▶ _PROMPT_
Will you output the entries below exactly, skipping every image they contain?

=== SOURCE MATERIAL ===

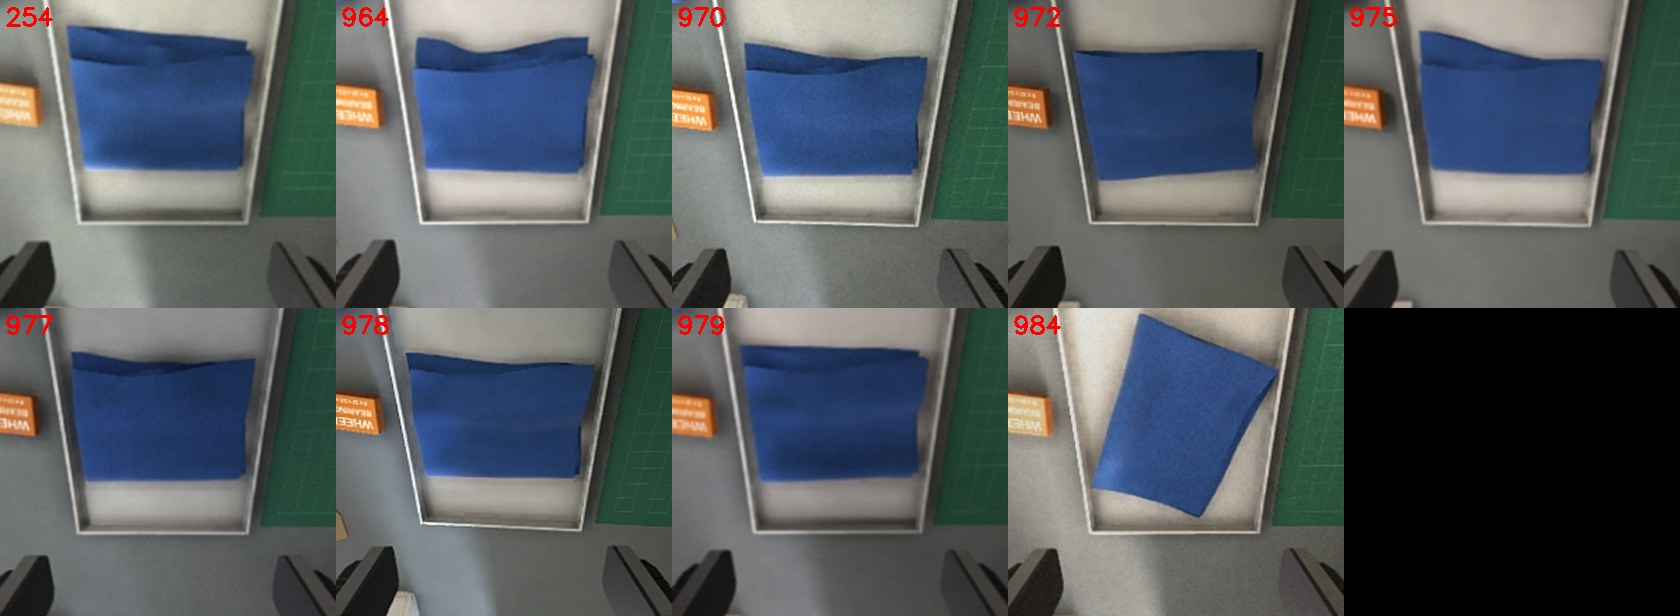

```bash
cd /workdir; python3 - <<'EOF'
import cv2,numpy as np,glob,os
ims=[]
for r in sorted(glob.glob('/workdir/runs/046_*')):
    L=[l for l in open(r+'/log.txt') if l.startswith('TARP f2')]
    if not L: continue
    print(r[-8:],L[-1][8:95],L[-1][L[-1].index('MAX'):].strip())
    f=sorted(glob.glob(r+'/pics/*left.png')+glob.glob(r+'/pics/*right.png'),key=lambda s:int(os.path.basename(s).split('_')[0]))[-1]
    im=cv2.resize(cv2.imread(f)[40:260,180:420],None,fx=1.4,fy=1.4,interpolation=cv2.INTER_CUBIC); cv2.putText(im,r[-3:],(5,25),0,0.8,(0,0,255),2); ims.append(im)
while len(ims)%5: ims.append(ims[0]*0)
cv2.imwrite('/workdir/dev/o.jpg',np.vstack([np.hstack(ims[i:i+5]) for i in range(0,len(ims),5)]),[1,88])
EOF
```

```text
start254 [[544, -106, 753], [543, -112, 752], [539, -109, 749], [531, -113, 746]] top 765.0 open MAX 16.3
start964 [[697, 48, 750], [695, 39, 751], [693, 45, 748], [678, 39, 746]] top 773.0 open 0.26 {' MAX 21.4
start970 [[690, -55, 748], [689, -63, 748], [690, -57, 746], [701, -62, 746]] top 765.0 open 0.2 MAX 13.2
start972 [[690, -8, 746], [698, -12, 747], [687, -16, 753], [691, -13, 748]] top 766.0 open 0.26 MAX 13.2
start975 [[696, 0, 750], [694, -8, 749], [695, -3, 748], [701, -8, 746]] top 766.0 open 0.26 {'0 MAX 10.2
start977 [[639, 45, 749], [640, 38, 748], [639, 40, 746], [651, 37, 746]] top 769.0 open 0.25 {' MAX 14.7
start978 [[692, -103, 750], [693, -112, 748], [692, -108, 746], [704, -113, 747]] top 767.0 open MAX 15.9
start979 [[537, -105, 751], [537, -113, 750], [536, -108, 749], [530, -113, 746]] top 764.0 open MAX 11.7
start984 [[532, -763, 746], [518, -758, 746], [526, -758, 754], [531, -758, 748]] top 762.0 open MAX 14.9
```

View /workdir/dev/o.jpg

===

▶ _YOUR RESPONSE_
```bash
cd /workdir; python3 - <<'EOF'
import cv2,numpy as np,glob,os
ims=[]
for r in sorted(glob.glob('/workdir/runs/046_*')):
    L=[l for l in open(r+'/log.txt') if l.startswith('TARP f2')]
    if not L: continue
    print(r[-8:],L[-1][8:95],L[-1][L[-1].index('MAX'):].strip())
    f=sorted(glob.glob(r+'/pics/*left.png')+glob.glob(r+'/pics/*right.png'),key=lambda s:int(os.path.basename(s).split('_')[0]))[-1]
    im=cv2.resize(cv2.imread(f)[40:260,180:420],None,fx=1.4,fy=1.4,interpolation=cv2.INTER_CUBIC); cv2.putText(im,r[-3:],(5,25),0,0.8,(0,0,255),2); ims.append(im)
while len(ims)%5: ims.append(ims[0]*0)
cv2.imwrite('/workdir/dev/o.jpg',np.vstack([np.hstack(ims[i:i+5]) for i in range(0,len(ims),5)]),[1,88])
EOF
```

```text
start254 [[544, -106, 753], [543, -112, 752], [539, -109, 749], [531, -113, 746]] top 765.0 open MAX 16.3
start964 [[697, 48, 750], [695, 39, 751], [693, 45, 748], [678, 39, 746]] top 773.0 open 0.26 {' MAX 21.4
start970 [[690, -55, 748], [689, -63, 748], [690, -57, 746], [701, -62, 746]] top 765.0 open 0.2 MAX 13.2
start972 [[690, -8, 746], [698, -12, 747], [687, -16, 753], [691, -13, 748]] top 766.0 open 0.26 MAX 13.2
start975 [[696, 0, 750], [694, -8, 749], [695, -3, 748], [701, -8, 746]] top 766.0 open 0.26 {'0 MAX 10.2
start977 [[639, 45, 749], [640, 38, 748], [639, 40, 746], [651, 37, 746]] top 769.0 open 0.25 {' MAX 14.7
start978 [[692, -103, 750], [693, -112, 748], [692, -108, 746], [704, -113, 747]] top 767.0 open MAX 15.9
start979 [[537, -105, 751], [537, -113, 750], [536, -108, 749], [530, -113, 746]] top 764.0 open MAX 11.7
start984 [[532, -763, 746], [518, -758, 746], [526, -758, 754], [531, -758, 748]] top 762.0 open MAX 14.9
```

View /workdir/dev/o.jpg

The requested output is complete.